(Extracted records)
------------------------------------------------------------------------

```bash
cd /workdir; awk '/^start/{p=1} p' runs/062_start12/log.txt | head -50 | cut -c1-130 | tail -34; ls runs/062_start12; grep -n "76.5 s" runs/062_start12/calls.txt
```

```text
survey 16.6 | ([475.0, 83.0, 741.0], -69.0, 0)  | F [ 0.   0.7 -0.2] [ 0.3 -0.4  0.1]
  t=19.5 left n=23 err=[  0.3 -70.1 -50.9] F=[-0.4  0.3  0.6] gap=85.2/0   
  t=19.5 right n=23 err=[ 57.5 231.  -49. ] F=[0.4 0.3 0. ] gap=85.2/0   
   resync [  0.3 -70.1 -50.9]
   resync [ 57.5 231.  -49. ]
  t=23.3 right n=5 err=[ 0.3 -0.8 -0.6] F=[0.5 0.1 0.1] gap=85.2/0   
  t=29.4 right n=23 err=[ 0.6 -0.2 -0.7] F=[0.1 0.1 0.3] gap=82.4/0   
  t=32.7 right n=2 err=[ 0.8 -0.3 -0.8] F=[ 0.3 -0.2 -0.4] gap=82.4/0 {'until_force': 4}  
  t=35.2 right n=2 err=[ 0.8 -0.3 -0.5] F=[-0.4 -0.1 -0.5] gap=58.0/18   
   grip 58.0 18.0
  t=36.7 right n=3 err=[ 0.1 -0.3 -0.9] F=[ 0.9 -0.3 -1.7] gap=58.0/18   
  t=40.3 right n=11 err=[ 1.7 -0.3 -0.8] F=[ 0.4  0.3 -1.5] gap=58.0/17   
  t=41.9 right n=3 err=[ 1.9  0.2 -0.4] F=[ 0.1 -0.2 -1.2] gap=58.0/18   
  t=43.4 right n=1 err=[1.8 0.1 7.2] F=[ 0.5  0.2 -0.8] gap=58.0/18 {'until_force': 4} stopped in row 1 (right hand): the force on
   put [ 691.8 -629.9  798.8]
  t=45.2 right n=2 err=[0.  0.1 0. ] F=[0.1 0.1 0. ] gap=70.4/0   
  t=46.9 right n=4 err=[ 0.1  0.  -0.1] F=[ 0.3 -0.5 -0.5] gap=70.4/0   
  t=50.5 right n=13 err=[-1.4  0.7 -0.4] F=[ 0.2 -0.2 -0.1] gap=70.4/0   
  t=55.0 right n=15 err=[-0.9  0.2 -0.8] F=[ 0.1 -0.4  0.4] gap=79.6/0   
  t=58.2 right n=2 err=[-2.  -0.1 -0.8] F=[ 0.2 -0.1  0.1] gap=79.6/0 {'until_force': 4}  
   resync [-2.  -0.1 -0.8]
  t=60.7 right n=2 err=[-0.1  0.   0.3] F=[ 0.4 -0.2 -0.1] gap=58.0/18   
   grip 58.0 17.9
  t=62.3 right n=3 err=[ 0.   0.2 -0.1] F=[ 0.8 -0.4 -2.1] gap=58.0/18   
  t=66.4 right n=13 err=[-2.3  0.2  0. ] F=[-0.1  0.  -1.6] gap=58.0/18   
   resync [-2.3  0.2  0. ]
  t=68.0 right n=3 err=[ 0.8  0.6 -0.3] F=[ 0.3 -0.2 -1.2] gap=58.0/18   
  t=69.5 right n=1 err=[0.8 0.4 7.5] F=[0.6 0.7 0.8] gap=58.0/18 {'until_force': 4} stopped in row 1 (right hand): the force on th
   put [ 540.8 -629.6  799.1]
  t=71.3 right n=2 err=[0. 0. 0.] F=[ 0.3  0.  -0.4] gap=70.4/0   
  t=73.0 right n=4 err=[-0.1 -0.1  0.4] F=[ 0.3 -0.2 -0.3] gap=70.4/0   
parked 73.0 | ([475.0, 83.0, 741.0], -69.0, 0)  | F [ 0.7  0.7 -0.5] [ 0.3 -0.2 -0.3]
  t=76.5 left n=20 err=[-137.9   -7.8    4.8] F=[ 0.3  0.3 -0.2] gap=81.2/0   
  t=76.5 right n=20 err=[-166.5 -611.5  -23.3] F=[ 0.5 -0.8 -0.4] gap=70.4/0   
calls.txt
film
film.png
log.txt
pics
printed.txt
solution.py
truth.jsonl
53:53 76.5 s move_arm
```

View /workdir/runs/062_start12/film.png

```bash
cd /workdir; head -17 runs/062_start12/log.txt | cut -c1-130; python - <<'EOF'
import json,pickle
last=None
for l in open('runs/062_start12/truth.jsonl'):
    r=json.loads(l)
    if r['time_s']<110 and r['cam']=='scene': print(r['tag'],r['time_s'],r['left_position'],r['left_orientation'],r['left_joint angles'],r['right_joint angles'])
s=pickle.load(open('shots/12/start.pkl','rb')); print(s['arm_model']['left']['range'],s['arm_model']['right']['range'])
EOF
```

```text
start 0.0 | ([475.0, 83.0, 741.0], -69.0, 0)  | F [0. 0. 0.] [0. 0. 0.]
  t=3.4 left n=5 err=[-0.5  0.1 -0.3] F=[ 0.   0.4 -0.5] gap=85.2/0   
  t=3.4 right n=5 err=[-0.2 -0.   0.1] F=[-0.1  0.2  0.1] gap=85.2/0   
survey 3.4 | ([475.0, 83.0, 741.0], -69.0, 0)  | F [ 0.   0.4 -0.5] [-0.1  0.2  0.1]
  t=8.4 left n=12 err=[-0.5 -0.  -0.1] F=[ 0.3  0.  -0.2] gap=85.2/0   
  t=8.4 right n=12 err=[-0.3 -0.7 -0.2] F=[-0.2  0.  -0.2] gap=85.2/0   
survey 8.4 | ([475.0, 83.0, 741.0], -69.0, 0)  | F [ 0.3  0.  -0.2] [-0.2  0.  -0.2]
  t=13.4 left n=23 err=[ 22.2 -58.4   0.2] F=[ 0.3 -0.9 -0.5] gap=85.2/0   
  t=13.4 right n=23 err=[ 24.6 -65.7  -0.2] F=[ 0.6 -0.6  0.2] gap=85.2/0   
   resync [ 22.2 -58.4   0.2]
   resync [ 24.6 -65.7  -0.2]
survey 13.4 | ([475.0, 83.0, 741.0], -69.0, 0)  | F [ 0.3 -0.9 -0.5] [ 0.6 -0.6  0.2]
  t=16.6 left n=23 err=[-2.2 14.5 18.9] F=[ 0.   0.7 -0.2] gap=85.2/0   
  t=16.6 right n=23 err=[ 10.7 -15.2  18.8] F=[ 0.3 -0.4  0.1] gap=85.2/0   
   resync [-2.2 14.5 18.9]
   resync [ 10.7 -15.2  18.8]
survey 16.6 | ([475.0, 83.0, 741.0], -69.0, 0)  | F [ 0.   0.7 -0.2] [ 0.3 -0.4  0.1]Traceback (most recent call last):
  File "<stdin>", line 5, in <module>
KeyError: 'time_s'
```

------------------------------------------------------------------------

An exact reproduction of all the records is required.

```bash
cd /workdir; awk '/^start/{p=1} p' runs/062_start12/log.txt | head -50 | cut -c1-130 | tail -34; ls runs/062_start12; grep -n "76.5 s" runs/062_start12/calls.txt
```

```text
survey 16.6 | ([475.0, 83.0, 741.0], -69.0, 0)  | F [ 0.   0.7 -0.2] [ 0.3 -0.4  0.1]
  t=19.5 left n=23 err=[  0.3 -70.1 -50.9] F=[-0.4  0.3  0.6] gap=85.2/0   
  t=19.5 right n=23 err=[ 57.5 231.  -49. ] F=[0.4 0.3 0. ] gap=85.2/0   
   resync [  0.3 -70.1 -50.9]
   resync [ 57.5 231.  -49. ]
  t=23.3 right n=5 err=[ 0.3 -0.8 -0.6] F=[0.5 0.1 0.1] gap=85.2/0   
  t=29.4 right n=23 err=[ 0.6 -0.2 -0.7] F=[0.1 0.1 0.3] gap=82.4/0   
  t=32.7 right n=2 err=[ 0.8 -0.3 -0.8] F=[ 0.3 -0.2 -0.4] gap=82.4/0 {'until_force': 4}  
  t=35.2 right n=2 err=[ 0.8 -0.3 -0.5] F=[-0.4 -0.1 -0.5] gap=58.0/18   
   grip 58.0 18.0
  t=36.7 right n=3 err=[ 0.1 -0.3 -0.9] F=[ 0.9 -0.3 -1.7] gap=58.0/18   
  t=40.3 right n=11 err=[ 1.7 -0.3 -0.8] F=[ 0.4  0.3 -1.5] gap=58.0/17   
  t=41.9 right n=3 err=[ 1.9  0.2 -0.4] F=[ 0.1 -0.2 -1.2] gap=58.0/18   
  t=43.4 right n=1 err=[1.8 0.1 7.2] F=[ 0.5  0.2 -0.8] gap=58.0/18 {'until_force': 4} stopped in row 1 (right hand): the force on
   put [ 691.8 -629.9  798.8]
  t=45.2 right n=2 err=[0.  0.1 0. ] F=[0.1 0.1 0. ] gap=70.4/0   
  t=46.9 right n=4 err=[ 0.1  0.  -0.1] F=[ 0.3 -0.5 -0.5] gap=70.4/0   
  t=50.5 right n=13 err=[-1.4  0.7 -0.4] F=[ 0.2 -0.2 -0.1] gap=70.4/0   
  t=55.0 right n=15 err=[-0.9  0.2 -0.8] F=[ 0.1 -0.4  0.4] gap=79.6/0   
  t=58.2 right n=2 err=[-2.  -0.1 -0.8] F=[ 0.2 -0.1  0.1] gap=79.6/0 {'until_force': 4}  
   resync [-2.  -0.1 -0.8]
  t=60.7 right n=2 err=[-0.1  0.   0.3] F=[ 0.4 -0.2 -0.1] gap=58.0/18   
   grip 58.0 17.9
  t=62.3 right n=3 err=[ 0.   0.2 -0.1] F=[ 0.8 -0.4 -2.1] gap=58.0/18   
  t=66.4 right n=13 err=[-2.3  0.2  0. ] F=[-0.1  0.  -1.6] gap=58.0/18   
   resync [-2.3  0.2  0. ]
  t=68.0 right n=3 err=[ 0.8  0.6 -0.3] F=[ 0.3 -0.2 -1.2] gap=58.0/18   
  t=69.5 right n=1 err=[0.8 0.4 7.5] F=[0.6 0.7 0.8] gap=58.0/18 {'until_force': 4} stopped in row 1 (right hand): the force on th
   put [ 540.8 -629.6  799.1]
  t=71.3 right n=2 err=[0. 0. 0.] F=[ 0.3  0.  -0.4] gap=70.4/0   
  t=73.0 right n=4 err=[-0.1 -0.1  0.4] F=[ 0.3 -0.2 -0.3] gap=70.4/0   
parked 73.0 | ([475.0, 83.0, 741.0], -69.0, 0)  | F [ 0.7  0.7 -0.5] [ 0.3 -0.2 -0.3]
  t=76.5 left n=20 err=[-137.9   -7.8    4.8] F=[ 0.3  0.3 -0.2] gap=81.2/0   
  t=76.5 right n=20 err=[-166.5 -611.5  -23.3] F=[ 0.5 -0.8 -0.4] gap=70.4/0   
calls.txt
film
film.png
log.txt
pics
printed.txt
solution.py
truth.jsonl
53:53 76.5 s move_arm
```

View /workdir/runs/062_start12/film.png

```bash
cd /workdir; head -17 runs/062_start12/log.txt | cut -c1-130; python - <<'EOF'
import json,pickle
last=None
for l in open('runs/062_start12/truth.jsonl'):
    r=json.loads(l)
    if r['time_s']<110 and r['cam']=='scene': print(r['tag'],r['time_s'],r['left_position'],r['left_orientation'],r['left_joint angles'],r['right_joint angles'])
s=pickle.load(open('shots/12/start.pkl','rb')); print(s['arm_model']['left']['range'],s['arm_model']['right']['range'])
EOF
```

```text
start 0.0 | ([475.0, 83.0, 741.0], -69.0, 0)  | F [0. 0. 0.] [0. 0. 0.]
  t=3.4 left n=5 err=[-0.5  0.1 -0.3] F=[ 0.   0.4 -0.5] gap=85.2/0   
  t=3.4 right n=5 err=[-0.2 -0.   0.1] F=[-0.1  0.2  0.1] gap=85.2/0   
survey 3.4 | ([475.0, 83.0, 741.0], -69.0, 0)  | F [ 0.   0.4 -0.5] [-0.1  0.2  0.1]
  t=8.4 left n=12 err=[-0.5 -0.  -0.1] F=[ 0.3  0.  -0.2] gap=85.2/0   
  t=8.4 right n=12 err=[-0.3 -0.7 -0.2] F=[-0.2  0.  -0.2] gap=85.2/0   
survey 8.4 | ([475.0, 83.0, 741.0], -69.0, 0)  | F [ 0.3  0.  -0.2] [-0.2  0.  -0.2]
  t=13.4 left n=23 err=[ 22.2 -58.4   0.2] F=[ 0.3 -0.9 -0.5] gap=85.2/0   
  t=13.4 right n=23 err=[ 24.6 -65.7  -0.2] F=[ 0.6 -0.6  0.2] gap=85.2/0   
   resync [ 22.2 -58.4   0.2]
   resync [ 24.6 -65.7  -0.2]
survey 13.4 | ([475.0, 83.0, 741.0], -69.0, 0)  | F [ 0.3 -0.9 -0.5] [ 0.6 -0.6  0.2]
  t=16.6 left n=23 err=[-2.2 14.5 18.9] F=[ 0.   0.7 -0.2] gap=85.2/0   
  t=16.6 right n=23 err=[ 10.7 -15.2  18.8] F=[ 0.3 -0.4  0.1] gap=85.2/0   
   resync [-2.2 14.5 18.9]
   resync [ 10.7 -15.2  18.8]
survey 16.6 | ([475.0, 83.0, 741.0], -69.0, 0)  | F [ 0.   0.7 -0.2] [ 0.3 -0.4  0.1]Traceback (most recent call last):
  File "<stdin>", line 5, in <module>
KeyError: 'time_s'
```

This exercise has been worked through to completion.